Clinical signs of shock
Cats in a state of shock may present clinical signs differing from those in dogs or humans. Cats tend to present the classical shock triad: hypotension, bradycardia and hypothermia. Each component of the triad is a different manifestation of the same disease, being simultaneously the cause and aggravating factor of the other two components. This triad can be present in all types of shock but is particularly frequent in septic shock (Brady et al, 2000). In hypovolemic shock an initial compensated phase can be evident, characterized by tachycardia, pale mucous membranes (MM) and a bounding pulse which becomes weaker with the progression of the condition. These signs can also be mistaken with severe pain, especially in trauma patients, consequently analgesia should be provided as soon as possible (see treatment below). Obstructive shock has a more diverse presentation, however pulmonary oedema, weak to absent pulse and especially pleural effusion, combined with hypotension, are a common finding. Other possible signs of shock are dyspnoea, depressed mentation, increased capillary refill time (CRT), jaundice, increased jugular vein refill time following digital compression and oliguria.

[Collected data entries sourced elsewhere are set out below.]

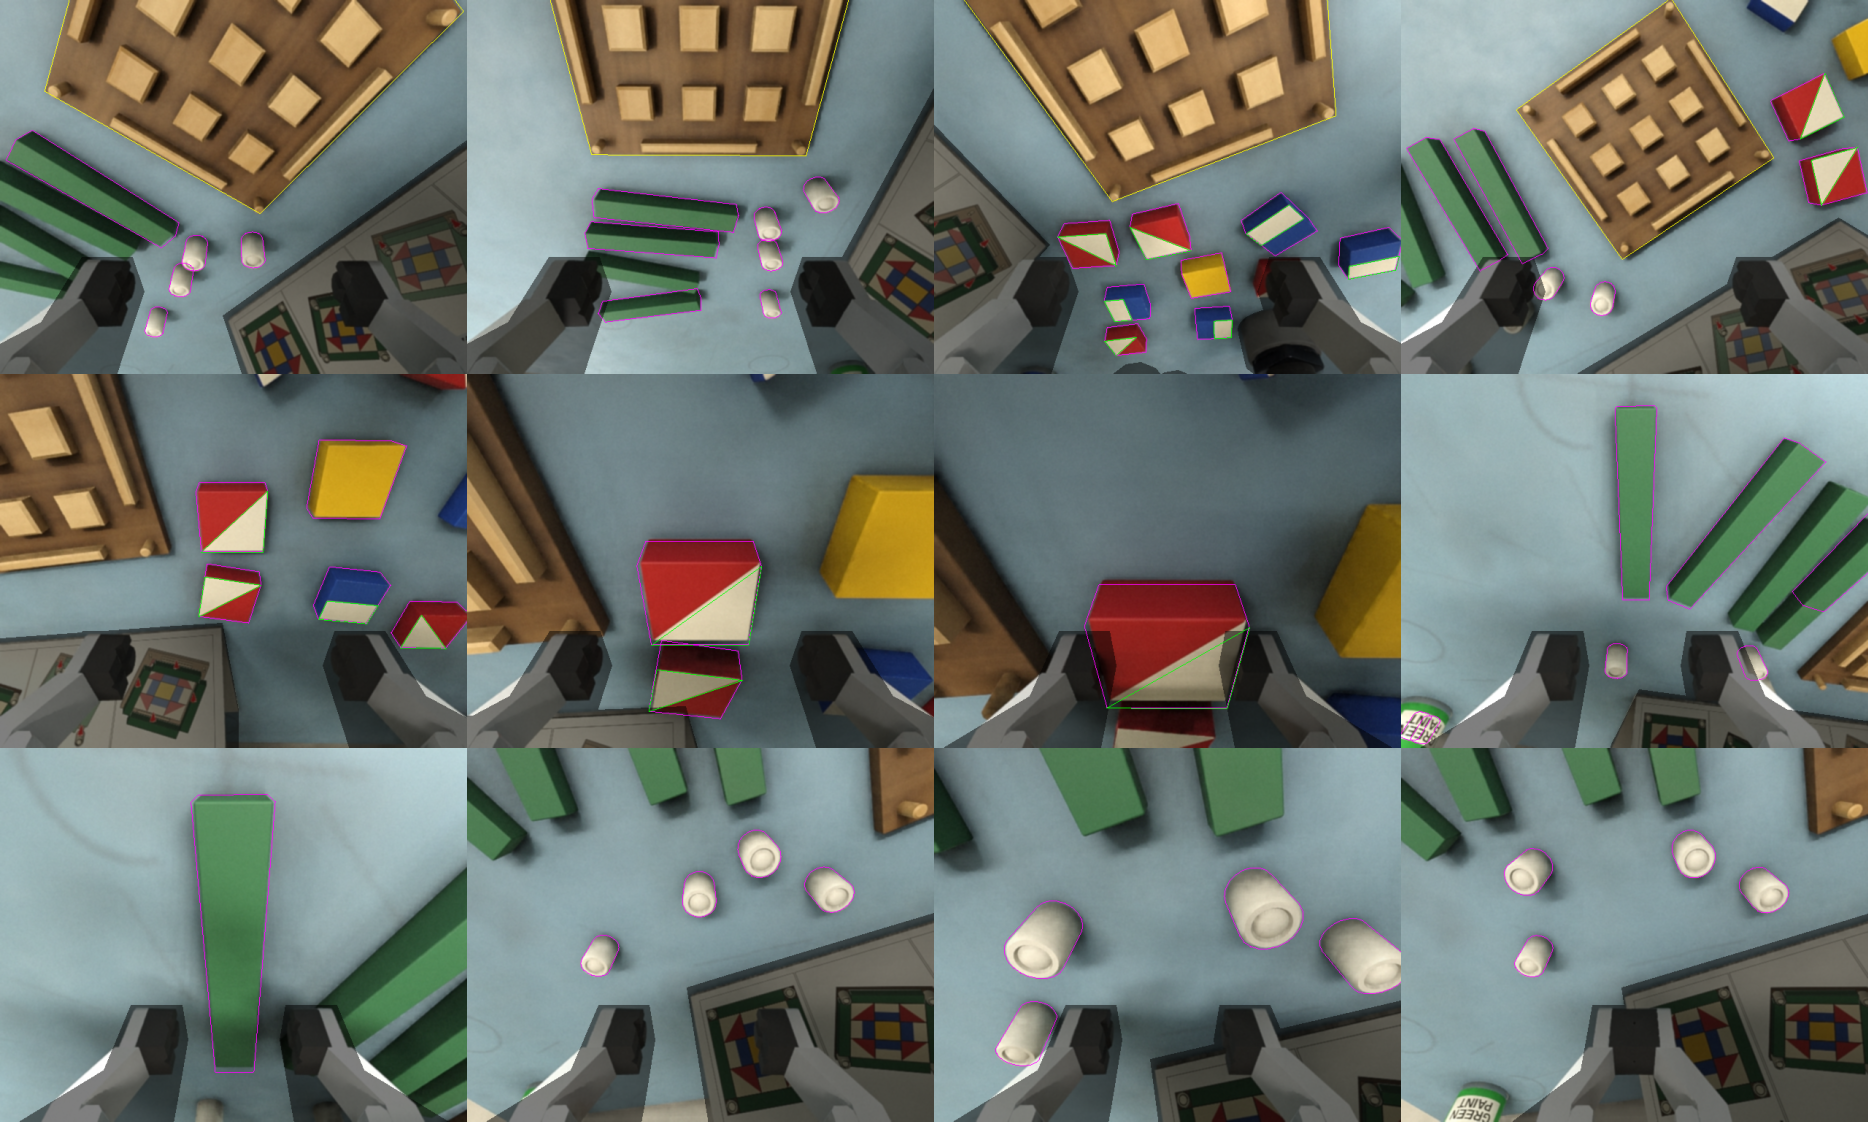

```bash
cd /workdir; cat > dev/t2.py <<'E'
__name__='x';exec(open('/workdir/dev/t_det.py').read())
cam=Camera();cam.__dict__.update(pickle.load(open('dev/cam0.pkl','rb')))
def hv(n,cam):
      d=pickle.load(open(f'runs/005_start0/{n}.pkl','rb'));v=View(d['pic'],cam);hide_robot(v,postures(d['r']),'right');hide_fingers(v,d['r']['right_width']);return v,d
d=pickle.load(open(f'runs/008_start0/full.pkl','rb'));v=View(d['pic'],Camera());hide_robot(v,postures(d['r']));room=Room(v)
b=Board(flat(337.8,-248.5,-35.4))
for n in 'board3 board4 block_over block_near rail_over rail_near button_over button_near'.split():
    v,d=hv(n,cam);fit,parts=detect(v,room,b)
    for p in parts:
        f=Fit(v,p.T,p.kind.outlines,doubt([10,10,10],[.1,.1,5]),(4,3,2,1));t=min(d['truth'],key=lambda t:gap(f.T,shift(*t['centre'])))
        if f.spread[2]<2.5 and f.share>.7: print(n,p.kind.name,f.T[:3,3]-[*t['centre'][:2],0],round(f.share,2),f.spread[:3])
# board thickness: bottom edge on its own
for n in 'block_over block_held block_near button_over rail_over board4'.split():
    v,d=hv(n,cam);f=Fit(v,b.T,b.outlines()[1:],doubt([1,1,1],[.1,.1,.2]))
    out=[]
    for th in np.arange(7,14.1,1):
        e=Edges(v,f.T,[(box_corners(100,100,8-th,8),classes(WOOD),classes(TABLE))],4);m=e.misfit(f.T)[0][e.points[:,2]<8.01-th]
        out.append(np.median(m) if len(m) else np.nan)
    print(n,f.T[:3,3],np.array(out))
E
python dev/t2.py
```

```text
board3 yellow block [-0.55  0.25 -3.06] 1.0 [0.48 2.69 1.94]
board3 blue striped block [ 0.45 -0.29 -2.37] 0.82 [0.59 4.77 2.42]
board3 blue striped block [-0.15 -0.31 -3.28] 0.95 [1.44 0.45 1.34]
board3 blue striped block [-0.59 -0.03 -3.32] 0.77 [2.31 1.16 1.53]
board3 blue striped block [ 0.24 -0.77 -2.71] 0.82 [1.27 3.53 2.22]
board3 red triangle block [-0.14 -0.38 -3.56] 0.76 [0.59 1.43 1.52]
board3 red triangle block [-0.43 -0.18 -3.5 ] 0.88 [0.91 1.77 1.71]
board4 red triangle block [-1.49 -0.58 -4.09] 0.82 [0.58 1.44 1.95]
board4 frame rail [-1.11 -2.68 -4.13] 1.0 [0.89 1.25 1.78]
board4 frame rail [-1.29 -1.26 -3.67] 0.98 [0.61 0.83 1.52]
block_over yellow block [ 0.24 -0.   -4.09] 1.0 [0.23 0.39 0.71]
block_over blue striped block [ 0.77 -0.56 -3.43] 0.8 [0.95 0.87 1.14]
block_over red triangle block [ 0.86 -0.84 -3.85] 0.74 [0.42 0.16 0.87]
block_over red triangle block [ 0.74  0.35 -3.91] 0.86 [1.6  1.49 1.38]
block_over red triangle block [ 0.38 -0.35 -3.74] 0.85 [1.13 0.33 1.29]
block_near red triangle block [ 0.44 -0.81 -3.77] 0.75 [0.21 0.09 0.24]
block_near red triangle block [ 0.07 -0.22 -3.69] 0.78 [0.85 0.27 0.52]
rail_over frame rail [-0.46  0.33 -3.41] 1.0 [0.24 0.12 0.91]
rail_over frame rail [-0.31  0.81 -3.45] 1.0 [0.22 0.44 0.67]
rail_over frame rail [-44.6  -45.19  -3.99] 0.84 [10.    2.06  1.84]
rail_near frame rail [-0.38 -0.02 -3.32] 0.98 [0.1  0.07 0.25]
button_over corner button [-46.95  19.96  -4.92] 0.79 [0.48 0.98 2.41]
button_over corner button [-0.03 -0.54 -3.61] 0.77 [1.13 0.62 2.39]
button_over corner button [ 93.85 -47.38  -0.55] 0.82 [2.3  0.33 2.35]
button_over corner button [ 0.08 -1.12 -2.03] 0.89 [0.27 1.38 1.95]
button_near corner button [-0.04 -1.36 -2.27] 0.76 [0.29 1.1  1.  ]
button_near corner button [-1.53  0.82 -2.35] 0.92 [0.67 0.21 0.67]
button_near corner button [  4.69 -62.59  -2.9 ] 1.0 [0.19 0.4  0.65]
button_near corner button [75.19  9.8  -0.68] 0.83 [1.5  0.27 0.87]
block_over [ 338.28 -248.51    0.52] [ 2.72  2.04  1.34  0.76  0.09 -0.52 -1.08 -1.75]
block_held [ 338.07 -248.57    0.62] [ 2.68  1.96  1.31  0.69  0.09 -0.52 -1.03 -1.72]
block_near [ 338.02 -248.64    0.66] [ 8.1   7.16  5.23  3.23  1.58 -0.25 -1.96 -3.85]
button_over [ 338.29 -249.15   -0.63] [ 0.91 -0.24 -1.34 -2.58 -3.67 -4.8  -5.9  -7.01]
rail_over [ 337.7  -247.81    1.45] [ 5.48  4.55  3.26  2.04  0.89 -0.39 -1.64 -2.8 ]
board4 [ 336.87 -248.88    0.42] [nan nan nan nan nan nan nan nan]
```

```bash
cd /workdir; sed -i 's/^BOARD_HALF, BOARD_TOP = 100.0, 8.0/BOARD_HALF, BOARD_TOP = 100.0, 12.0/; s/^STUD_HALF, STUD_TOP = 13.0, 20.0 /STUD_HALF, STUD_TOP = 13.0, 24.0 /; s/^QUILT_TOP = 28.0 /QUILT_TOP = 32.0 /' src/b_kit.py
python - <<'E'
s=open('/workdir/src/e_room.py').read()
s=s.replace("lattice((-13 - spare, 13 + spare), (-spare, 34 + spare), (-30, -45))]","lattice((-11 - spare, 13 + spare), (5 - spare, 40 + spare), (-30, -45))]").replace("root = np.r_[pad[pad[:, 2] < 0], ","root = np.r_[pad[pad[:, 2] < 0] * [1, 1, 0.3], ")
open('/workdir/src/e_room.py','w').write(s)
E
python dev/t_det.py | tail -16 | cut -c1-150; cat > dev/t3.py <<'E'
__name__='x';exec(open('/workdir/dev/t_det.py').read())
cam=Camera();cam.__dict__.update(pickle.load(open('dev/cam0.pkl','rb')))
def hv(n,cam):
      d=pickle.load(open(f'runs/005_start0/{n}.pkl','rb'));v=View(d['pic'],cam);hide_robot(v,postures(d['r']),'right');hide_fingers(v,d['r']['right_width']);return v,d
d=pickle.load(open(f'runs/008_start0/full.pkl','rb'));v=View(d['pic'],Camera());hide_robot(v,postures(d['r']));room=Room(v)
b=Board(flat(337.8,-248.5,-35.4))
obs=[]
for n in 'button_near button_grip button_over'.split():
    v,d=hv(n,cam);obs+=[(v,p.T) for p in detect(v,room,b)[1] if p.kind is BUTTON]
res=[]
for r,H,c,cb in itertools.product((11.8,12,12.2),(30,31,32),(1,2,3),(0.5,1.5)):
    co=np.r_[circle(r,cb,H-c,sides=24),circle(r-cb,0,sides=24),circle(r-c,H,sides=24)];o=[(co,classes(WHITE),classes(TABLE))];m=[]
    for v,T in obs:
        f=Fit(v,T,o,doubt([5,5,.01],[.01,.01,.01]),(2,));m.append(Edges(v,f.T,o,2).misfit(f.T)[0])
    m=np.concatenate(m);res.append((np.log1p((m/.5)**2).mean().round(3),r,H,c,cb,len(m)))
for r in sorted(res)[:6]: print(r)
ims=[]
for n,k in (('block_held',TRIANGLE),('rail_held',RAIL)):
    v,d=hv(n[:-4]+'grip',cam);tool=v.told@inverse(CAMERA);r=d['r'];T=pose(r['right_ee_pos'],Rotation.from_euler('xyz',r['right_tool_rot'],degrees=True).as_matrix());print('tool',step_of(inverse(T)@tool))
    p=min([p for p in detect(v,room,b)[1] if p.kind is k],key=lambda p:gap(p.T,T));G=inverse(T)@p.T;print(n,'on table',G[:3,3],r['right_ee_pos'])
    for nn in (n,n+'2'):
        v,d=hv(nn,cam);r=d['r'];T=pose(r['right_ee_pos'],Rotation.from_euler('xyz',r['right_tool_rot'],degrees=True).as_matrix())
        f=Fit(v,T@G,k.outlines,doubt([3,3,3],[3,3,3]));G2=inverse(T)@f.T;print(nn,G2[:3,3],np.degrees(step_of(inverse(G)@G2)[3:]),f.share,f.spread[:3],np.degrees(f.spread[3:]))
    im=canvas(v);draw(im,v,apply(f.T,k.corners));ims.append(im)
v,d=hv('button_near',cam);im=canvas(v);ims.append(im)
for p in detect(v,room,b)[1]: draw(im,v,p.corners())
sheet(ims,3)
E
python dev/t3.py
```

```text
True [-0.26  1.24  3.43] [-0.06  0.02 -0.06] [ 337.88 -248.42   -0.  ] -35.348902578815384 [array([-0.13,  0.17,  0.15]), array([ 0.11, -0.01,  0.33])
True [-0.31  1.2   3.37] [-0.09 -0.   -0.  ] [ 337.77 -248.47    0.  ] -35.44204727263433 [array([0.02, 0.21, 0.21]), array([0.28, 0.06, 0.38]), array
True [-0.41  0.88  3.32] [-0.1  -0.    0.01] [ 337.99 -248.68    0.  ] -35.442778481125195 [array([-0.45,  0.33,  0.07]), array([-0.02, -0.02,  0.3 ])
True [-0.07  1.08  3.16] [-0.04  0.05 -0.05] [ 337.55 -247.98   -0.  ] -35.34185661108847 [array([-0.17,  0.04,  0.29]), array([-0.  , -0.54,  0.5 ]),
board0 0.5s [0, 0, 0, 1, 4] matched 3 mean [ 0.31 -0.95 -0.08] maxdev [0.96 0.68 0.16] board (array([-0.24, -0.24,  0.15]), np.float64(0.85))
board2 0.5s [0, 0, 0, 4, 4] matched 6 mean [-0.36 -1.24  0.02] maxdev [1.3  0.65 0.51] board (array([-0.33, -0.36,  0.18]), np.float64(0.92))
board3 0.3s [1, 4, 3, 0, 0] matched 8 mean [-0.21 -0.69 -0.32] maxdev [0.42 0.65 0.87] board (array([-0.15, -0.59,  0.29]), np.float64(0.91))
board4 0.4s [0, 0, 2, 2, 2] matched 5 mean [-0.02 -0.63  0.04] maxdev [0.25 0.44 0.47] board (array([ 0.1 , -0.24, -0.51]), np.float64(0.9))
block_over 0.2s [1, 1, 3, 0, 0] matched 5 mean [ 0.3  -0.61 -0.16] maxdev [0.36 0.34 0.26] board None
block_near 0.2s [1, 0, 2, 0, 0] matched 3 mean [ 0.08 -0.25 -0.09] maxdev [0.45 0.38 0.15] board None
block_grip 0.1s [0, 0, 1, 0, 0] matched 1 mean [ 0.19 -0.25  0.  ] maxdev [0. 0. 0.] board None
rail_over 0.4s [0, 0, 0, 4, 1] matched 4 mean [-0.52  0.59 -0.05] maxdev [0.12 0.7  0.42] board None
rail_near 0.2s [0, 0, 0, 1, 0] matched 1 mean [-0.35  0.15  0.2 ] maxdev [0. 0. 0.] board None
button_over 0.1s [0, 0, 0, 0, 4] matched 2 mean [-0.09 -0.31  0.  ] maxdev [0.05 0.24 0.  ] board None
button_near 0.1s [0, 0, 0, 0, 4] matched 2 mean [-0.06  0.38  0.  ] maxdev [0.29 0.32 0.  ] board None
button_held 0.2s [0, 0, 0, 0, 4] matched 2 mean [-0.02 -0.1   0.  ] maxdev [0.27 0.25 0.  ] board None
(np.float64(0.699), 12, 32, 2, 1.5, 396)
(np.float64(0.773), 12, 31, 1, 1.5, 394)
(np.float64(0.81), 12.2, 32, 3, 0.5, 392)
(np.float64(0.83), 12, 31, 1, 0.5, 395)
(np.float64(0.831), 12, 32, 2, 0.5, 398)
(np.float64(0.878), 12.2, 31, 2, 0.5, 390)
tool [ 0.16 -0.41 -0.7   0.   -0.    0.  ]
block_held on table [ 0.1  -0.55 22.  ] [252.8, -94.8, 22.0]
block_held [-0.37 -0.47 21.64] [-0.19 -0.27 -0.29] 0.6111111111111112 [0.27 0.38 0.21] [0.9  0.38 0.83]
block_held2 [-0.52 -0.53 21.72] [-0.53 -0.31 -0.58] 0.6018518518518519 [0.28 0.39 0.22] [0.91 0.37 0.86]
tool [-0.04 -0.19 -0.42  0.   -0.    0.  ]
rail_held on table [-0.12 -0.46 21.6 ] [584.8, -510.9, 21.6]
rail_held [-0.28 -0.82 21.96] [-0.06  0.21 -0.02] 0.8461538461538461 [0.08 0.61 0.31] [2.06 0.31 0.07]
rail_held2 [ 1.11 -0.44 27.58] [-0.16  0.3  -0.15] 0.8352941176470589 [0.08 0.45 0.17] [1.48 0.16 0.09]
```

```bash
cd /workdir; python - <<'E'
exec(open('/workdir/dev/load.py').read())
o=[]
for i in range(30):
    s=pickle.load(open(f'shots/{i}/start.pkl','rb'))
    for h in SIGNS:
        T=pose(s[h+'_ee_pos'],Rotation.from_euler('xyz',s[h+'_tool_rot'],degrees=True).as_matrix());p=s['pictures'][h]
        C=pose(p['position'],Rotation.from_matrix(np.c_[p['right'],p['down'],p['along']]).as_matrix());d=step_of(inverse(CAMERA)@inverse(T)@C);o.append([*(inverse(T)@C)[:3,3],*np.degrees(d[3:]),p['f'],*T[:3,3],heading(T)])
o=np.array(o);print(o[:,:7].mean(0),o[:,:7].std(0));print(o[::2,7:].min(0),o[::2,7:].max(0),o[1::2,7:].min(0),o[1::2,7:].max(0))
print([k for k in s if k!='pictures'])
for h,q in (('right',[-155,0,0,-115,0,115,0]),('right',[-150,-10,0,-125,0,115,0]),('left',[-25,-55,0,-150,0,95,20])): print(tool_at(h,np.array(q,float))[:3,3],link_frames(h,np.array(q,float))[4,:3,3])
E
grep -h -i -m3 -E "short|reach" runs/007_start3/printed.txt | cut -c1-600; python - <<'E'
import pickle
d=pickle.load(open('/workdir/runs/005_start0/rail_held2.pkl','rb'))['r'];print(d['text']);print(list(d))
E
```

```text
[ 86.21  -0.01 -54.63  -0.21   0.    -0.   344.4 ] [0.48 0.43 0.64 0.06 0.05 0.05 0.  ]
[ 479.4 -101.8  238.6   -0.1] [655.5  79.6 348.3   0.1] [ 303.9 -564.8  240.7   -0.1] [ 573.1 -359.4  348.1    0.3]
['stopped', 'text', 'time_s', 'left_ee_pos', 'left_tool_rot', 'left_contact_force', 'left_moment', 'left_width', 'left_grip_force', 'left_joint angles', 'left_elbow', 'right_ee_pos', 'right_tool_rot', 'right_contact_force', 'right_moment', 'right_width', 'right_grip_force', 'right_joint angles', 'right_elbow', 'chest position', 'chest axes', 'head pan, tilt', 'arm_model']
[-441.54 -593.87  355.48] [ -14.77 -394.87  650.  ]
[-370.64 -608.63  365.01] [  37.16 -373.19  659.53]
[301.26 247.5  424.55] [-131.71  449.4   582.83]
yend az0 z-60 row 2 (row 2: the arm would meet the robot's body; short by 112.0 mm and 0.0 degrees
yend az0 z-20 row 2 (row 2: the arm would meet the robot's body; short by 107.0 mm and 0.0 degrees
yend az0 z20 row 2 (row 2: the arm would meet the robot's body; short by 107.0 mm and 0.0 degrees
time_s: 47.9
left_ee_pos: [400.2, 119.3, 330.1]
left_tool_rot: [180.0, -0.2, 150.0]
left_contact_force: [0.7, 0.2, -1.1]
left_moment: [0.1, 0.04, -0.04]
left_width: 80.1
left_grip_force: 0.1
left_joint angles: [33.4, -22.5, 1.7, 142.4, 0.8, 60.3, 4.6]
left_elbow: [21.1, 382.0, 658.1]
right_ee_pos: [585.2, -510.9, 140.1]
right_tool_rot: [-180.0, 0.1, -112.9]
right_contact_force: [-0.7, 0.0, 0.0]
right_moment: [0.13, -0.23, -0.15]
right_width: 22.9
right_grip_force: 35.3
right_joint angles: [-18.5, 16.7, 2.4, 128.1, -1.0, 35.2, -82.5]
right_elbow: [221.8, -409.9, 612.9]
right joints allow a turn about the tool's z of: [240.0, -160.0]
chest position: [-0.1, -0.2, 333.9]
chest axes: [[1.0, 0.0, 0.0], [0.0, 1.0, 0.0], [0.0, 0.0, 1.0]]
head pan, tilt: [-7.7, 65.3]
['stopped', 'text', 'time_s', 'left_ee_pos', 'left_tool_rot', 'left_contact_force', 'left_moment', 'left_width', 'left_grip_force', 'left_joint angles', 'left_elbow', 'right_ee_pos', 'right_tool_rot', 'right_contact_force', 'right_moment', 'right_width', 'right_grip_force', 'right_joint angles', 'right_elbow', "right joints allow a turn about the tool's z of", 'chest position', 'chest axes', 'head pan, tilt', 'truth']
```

In the diagnostic plan for feline shock the presence of a heart disease should be ruled out as soon as possible, as the treatment of cardiogenic shock differs greatly from the treatment of other types of shock. In fact, it is the only type of shock that is treated with low fluid administration, if any at all. Signs that could alert for a cardiac origin of shock include auscultation of a heart murmur, gallop sounds or arrhythmias.
Minimum data base
The clinical assessment is completed with some diagnostic tests. Although what constitutes an emergency database in shock will change from practice to practice, some tests are universal. These include the measurement of blood pressure (non-invasively or ideally invasively, although the latter is seldom performed in critically ill cats when they arrive at the hospital), packed cell volume (PCV), total protein (TP), glucose, blood urea nitrogen (BUN), serum electrolytes, acid-base status and urine specific gravity. This emergency database can help to identify the aetiology of shock and the presence of several co-morbidities (e.g. hyperkalaemia). The measurement of CVP is useful to assess both the preload and the function of the right heart, to help in diagnosing the cause of shock (hypovolemic shock will tend to have a low CVP while obstructive and cardiogenic shock tend to have the opposite; in distributive shock the CVP findings are more diverse) and as a guide for fluid therapy, helping to avoid fluid overload. The response of CVP values to the initial bolus of fluids can also be helpful in estimating the severity of hypovolemia. The normal CVP of cats is 0-5 cm H2O. CVP is normally measured with a central venous catheter placed in the cranial vena cava, although the caudal vena cava (CVC) can also be used. Recently, new non-invasive ultrasound based techniques, such as the respiratory kinetics of CVC, have been used to assess the degree of right ventricular preload in humans (Marcelino et al, 2006). Their use in cats may prove useful as a central line is not routinely placed in the first approach to the patient.
Determination of arterial oxygen and CO content
Because shock ultimately results from a decreased oxygen delivery to the tissues (DO2), tests that could measure oxygen as well as the oxygen consumption by tissues (VO2) would ideally be useful in such patients. DO2 is equal to the product of CO by the arterial oxygen content of blood (CaO2), according to the following equation:
DO2 = CO x CaO2, where CaO2 = (Hg/dl x1,34 xSaO2) + (Pa O2 X 0,003)
(Hg = haemoglobin; SaO2 = arterial haemoglobin oxygen saturation; PaO2 =free oxygen dissolved in arterial blood)
DO2 can be calculated from a simple arterial blood gas analysis (which provides the components that determine CaO2) and from the patient’s CO. Until recently the placement of a pulmonary artery catheter (PAC) (Swan-Ganz catheter) was the only clinical approach possible to determine CO, by means of a thermodilution method. Although the use of a PAC provides measurement of important haemodynamic variables, its use implies the need for specialized equipment and can be associated with the occurrence of severe adverse events (e.g. pulmonary artery rupture). In addition, in humans the use of a PAC did not contribute to a significant improvement in survival (Chatterjee, 2009). The thermodilution technique to determine CO has been described in anaesthetized cats and has been shown to be useful (Beaulieu et al, 2009).
Recently, new techniques for the determination of CO have become available, including echocardiography derived cardiac output assessment, Pulse Contour Analysis of CO (PiCCO) (Shih et al, 2011) and other ultrasound based methods (USCOM® device) (Critchley et al, 2005). At the time of writing this article only a few studies have addressed the use of these techniques in small animal patients and these were mainly performed in dogs, such as in the case for PiCCO (Shih et al, 2011).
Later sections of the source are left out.